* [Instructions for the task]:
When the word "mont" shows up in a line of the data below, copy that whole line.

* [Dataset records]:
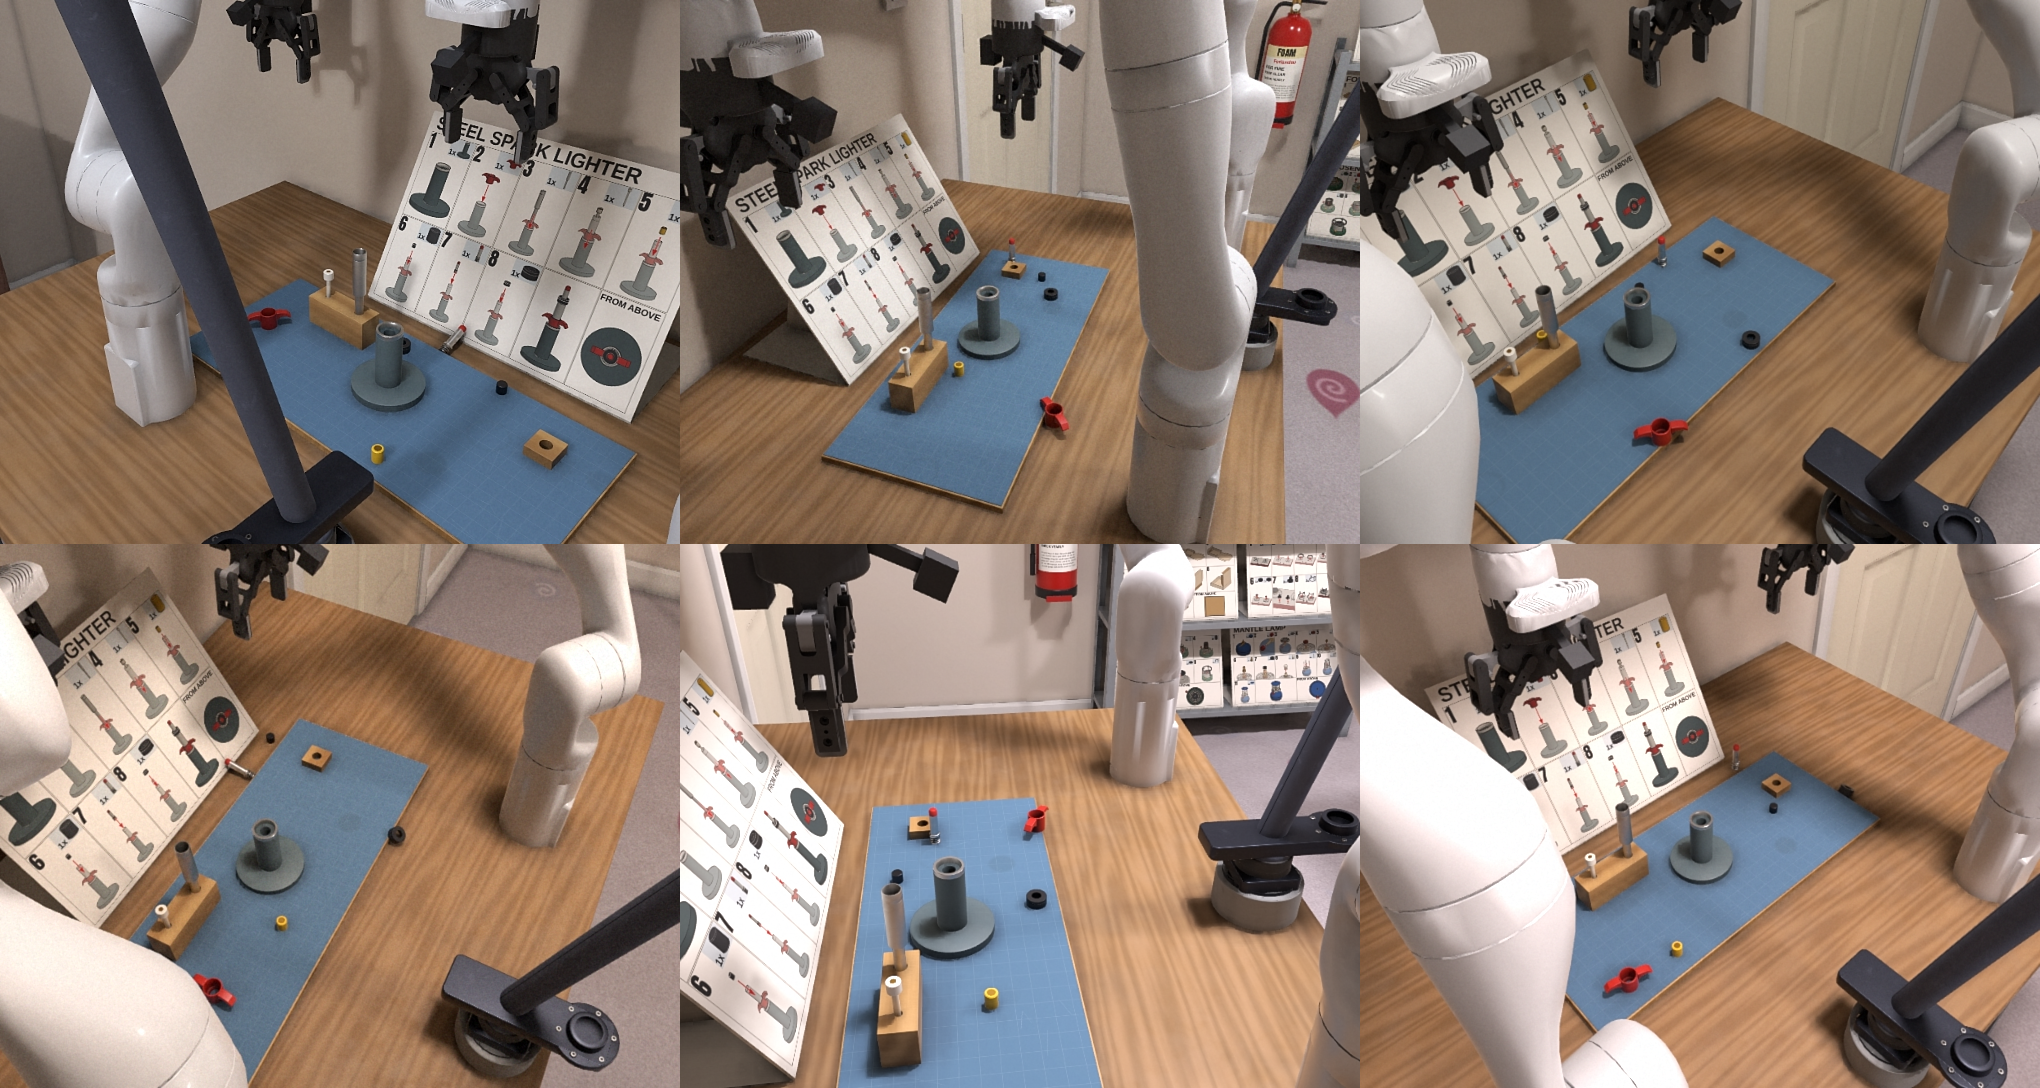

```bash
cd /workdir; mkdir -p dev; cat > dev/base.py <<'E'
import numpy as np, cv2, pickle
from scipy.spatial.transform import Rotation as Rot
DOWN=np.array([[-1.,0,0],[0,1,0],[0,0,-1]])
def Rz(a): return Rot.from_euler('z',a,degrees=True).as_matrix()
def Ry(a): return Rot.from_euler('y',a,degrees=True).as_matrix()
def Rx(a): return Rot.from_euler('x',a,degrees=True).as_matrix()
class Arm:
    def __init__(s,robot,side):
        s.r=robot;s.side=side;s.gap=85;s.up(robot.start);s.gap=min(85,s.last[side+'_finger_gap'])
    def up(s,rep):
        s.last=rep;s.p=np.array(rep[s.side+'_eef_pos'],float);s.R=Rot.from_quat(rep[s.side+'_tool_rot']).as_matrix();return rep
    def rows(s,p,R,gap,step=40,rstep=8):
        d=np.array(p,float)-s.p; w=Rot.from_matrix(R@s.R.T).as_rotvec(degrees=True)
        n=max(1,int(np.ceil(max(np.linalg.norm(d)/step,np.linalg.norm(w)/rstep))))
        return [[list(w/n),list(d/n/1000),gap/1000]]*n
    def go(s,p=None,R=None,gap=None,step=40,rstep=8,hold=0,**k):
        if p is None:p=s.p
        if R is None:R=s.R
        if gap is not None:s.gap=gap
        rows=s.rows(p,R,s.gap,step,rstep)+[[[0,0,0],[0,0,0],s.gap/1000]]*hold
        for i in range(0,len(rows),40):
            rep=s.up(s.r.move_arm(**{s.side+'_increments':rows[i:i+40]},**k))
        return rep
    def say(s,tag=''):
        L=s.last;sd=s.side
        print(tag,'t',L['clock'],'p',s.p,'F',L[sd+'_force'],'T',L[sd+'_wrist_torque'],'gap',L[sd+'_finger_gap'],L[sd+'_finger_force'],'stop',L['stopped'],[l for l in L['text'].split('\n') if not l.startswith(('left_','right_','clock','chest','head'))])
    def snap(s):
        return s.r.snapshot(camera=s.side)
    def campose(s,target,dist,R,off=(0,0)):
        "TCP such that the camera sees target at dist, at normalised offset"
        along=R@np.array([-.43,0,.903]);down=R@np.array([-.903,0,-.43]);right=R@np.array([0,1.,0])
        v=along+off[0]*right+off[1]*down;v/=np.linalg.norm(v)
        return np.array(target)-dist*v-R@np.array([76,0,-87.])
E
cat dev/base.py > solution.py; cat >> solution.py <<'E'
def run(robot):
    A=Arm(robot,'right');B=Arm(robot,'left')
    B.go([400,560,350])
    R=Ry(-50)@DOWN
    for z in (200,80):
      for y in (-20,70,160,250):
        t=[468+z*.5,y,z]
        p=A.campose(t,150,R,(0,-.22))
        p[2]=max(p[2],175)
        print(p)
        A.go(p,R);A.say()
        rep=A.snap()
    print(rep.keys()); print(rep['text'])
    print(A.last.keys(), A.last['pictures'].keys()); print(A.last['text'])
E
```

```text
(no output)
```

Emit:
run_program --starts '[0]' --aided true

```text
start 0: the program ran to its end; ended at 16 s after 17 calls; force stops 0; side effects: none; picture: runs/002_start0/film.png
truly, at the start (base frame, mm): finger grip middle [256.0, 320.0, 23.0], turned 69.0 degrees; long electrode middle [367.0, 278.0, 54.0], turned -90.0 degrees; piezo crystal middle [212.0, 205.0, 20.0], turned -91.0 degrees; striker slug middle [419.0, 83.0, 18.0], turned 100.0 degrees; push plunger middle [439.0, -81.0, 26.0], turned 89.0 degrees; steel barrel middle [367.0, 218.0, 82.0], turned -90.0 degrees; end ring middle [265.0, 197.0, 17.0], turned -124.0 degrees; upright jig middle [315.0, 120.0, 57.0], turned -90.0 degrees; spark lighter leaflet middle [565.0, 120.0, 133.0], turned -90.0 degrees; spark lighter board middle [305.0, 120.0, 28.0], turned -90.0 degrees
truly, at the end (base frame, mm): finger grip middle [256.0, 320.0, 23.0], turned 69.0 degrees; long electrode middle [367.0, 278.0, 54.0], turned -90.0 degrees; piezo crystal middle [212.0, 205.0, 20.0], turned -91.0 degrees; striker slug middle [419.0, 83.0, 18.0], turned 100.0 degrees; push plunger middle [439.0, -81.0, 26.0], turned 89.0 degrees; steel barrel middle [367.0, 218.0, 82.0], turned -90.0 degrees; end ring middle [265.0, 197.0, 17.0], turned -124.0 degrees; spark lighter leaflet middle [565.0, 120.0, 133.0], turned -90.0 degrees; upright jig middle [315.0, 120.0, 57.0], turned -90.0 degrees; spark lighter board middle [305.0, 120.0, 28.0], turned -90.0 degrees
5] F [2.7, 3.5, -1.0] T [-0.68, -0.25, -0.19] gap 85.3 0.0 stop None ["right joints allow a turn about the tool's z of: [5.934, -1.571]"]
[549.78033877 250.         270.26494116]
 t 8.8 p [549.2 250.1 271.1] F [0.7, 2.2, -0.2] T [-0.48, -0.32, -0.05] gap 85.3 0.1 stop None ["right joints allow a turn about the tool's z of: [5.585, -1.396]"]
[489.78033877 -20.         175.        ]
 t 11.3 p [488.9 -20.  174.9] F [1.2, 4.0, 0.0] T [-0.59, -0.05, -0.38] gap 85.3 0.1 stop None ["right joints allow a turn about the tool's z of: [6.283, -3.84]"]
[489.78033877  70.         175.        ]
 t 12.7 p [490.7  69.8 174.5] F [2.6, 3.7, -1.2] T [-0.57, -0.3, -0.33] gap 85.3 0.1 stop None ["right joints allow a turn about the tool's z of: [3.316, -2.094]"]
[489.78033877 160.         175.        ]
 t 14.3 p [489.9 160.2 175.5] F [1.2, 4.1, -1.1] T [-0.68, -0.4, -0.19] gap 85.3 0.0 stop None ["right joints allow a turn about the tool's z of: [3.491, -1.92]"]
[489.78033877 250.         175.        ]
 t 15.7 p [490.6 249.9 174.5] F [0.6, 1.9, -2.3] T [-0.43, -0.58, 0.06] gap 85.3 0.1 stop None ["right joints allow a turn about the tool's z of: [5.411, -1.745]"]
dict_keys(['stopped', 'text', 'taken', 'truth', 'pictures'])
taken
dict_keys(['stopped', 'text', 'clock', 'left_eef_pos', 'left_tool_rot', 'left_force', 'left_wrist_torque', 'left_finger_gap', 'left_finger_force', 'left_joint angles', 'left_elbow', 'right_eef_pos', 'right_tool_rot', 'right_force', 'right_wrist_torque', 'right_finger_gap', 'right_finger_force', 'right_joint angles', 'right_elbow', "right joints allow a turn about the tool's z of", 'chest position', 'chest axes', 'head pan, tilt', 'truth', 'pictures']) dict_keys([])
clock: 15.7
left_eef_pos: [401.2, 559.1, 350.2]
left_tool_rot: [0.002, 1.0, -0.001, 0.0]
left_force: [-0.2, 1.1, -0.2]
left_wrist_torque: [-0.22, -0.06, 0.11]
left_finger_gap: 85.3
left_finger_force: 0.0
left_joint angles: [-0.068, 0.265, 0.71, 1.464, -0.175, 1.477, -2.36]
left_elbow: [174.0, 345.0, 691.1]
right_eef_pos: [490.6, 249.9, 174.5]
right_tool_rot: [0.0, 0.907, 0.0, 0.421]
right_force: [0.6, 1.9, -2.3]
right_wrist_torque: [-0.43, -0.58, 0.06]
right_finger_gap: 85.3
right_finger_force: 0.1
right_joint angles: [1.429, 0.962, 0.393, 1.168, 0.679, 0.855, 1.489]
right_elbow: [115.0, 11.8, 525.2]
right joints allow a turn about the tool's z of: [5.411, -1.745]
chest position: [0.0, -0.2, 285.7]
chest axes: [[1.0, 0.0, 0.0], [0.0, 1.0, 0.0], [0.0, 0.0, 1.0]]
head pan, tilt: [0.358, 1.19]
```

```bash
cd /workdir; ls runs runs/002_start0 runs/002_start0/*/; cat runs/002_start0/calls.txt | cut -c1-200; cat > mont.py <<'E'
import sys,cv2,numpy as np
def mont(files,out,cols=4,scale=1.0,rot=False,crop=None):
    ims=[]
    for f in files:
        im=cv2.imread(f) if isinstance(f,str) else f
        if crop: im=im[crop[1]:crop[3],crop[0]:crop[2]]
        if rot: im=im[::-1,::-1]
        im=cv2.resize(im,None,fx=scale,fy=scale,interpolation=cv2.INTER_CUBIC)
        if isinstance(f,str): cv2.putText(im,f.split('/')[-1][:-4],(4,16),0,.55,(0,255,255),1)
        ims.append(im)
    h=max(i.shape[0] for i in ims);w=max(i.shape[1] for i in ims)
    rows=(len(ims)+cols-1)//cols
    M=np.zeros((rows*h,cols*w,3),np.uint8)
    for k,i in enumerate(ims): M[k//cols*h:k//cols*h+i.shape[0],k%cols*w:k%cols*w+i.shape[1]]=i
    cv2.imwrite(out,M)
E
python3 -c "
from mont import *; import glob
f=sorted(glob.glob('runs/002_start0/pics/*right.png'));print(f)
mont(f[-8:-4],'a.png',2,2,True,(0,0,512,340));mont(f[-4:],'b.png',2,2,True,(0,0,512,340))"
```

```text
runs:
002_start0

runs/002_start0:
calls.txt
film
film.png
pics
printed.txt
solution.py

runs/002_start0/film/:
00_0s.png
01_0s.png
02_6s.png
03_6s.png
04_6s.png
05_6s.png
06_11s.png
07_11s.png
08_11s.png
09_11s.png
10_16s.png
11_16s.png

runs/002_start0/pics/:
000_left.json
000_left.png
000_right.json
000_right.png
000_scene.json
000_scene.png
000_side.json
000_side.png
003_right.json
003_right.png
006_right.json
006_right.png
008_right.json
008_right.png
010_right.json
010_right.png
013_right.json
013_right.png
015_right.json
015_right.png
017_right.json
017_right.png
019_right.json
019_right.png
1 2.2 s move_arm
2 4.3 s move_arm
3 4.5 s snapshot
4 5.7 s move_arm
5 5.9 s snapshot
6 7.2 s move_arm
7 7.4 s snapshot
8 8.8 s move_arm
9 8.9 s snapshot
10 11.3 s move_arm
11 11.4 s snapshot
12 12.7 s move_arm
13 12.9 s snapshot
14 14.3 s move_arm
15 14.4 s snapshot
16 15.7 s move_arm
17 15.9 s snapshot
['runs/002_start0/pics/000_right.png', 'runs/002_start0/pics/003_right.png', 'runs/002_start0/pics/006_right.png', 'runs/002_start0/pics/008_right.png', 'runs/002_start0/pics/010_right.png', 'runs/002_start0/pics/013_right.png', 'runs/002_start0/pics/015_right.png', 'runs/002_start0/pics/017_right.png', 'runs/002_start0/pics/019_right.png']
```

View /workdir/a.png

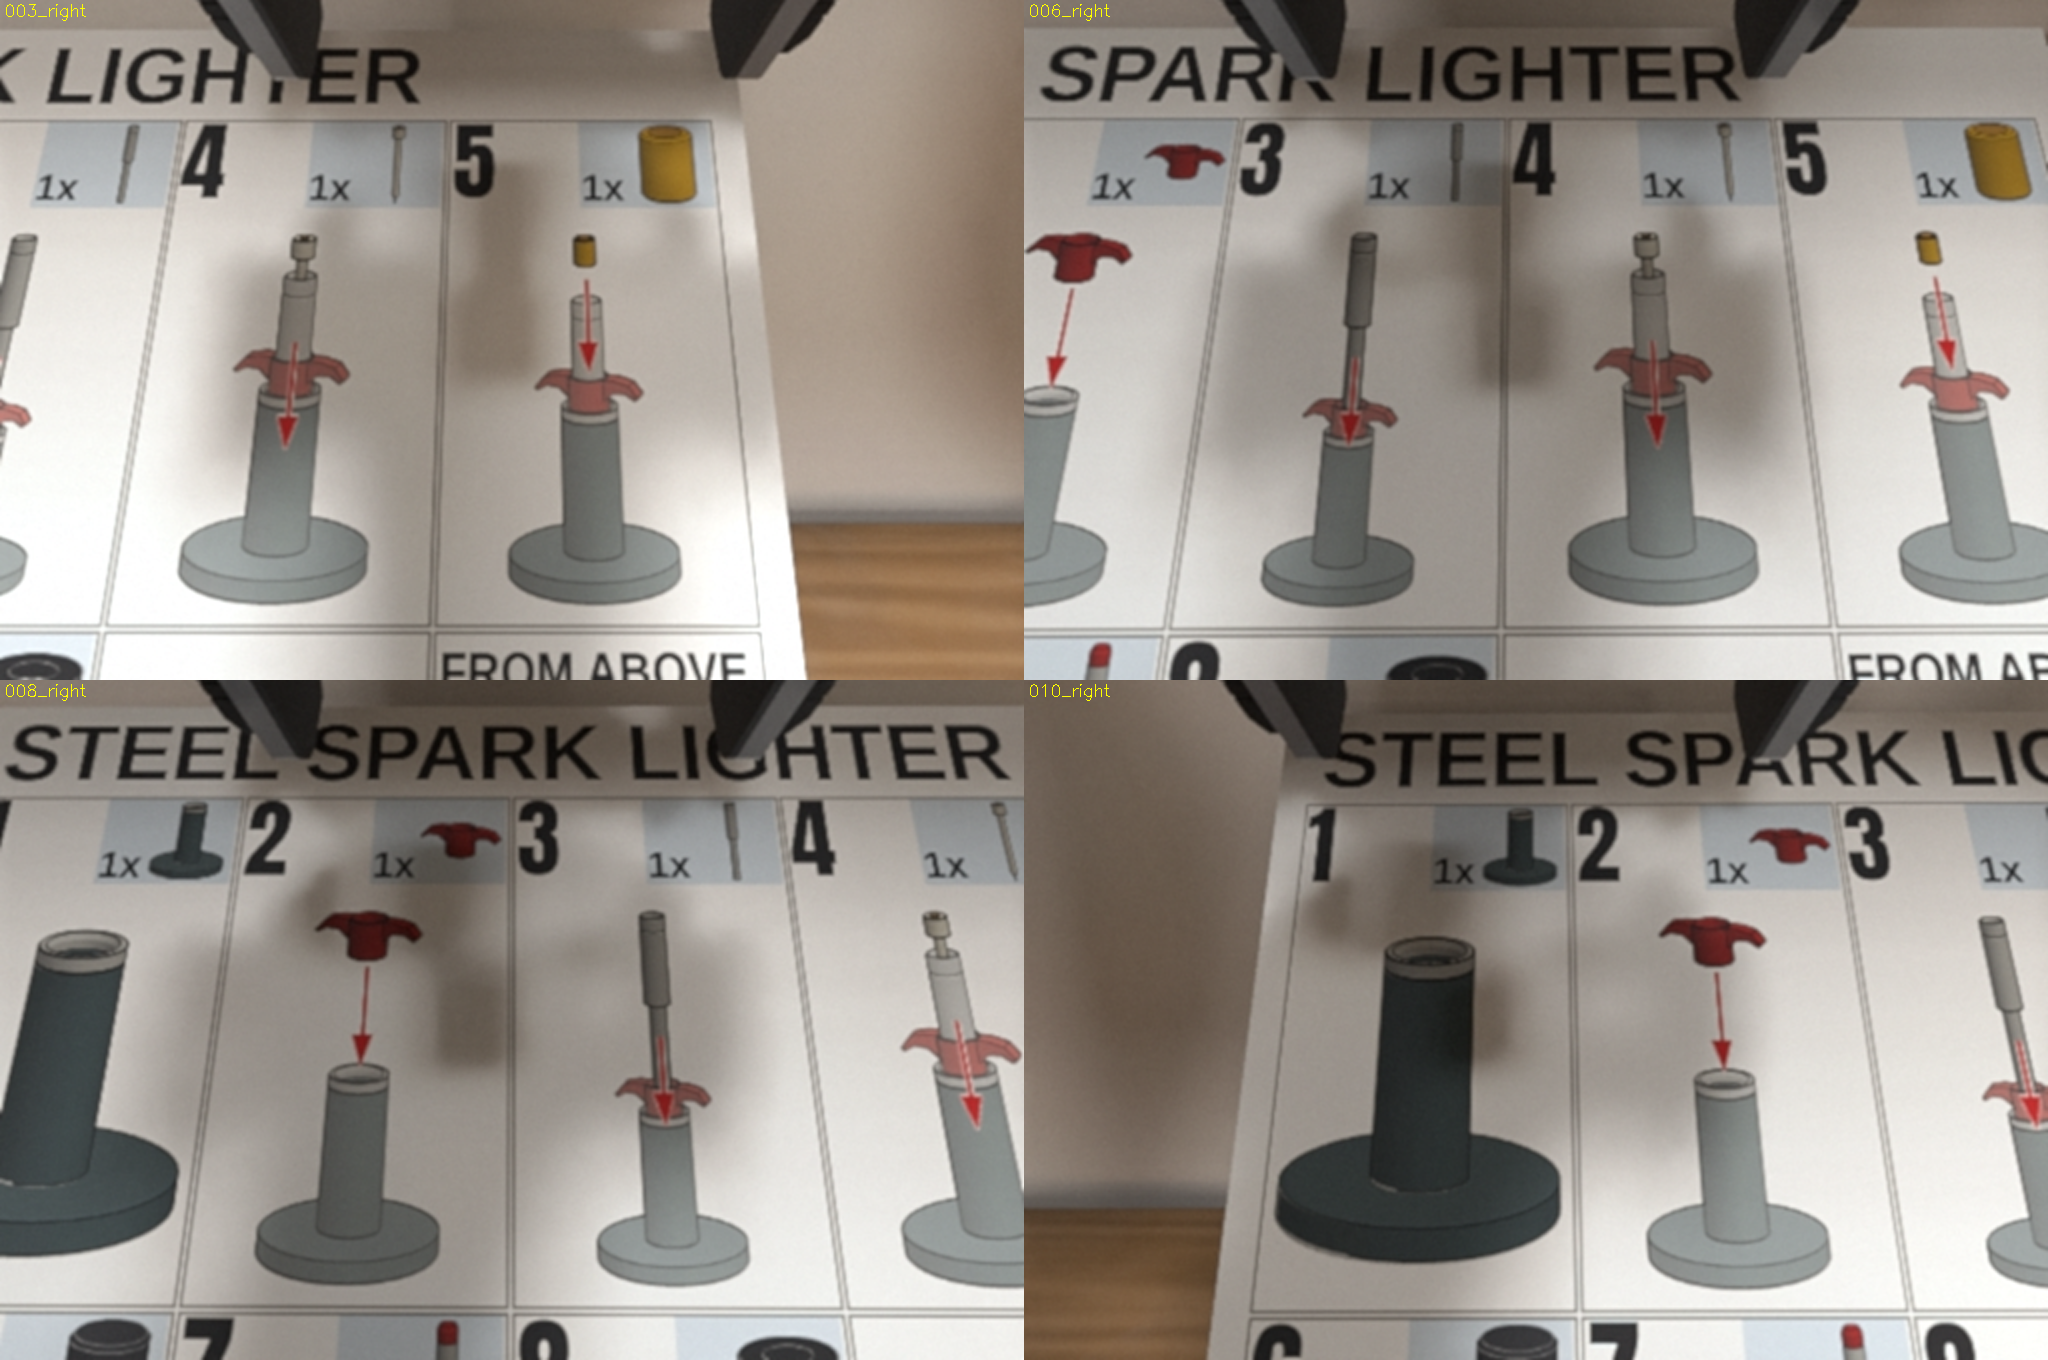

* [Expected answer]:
cd /workdir; ls runs runs/002_start0 runs/002_start0/*/; cat runs/002_start0/calls.txt | cut -c1-200; cat > mont.py <<'E'
def mont(files,out,cols=4,scale=1.0,rot=False,crop=None):
from mont import *; import glob
mont(f[-8:-4],'a.png',2,2,True,(0,0,512,340));mont(f[-4:],'b.png',2,2,True,(0,0,512,340))"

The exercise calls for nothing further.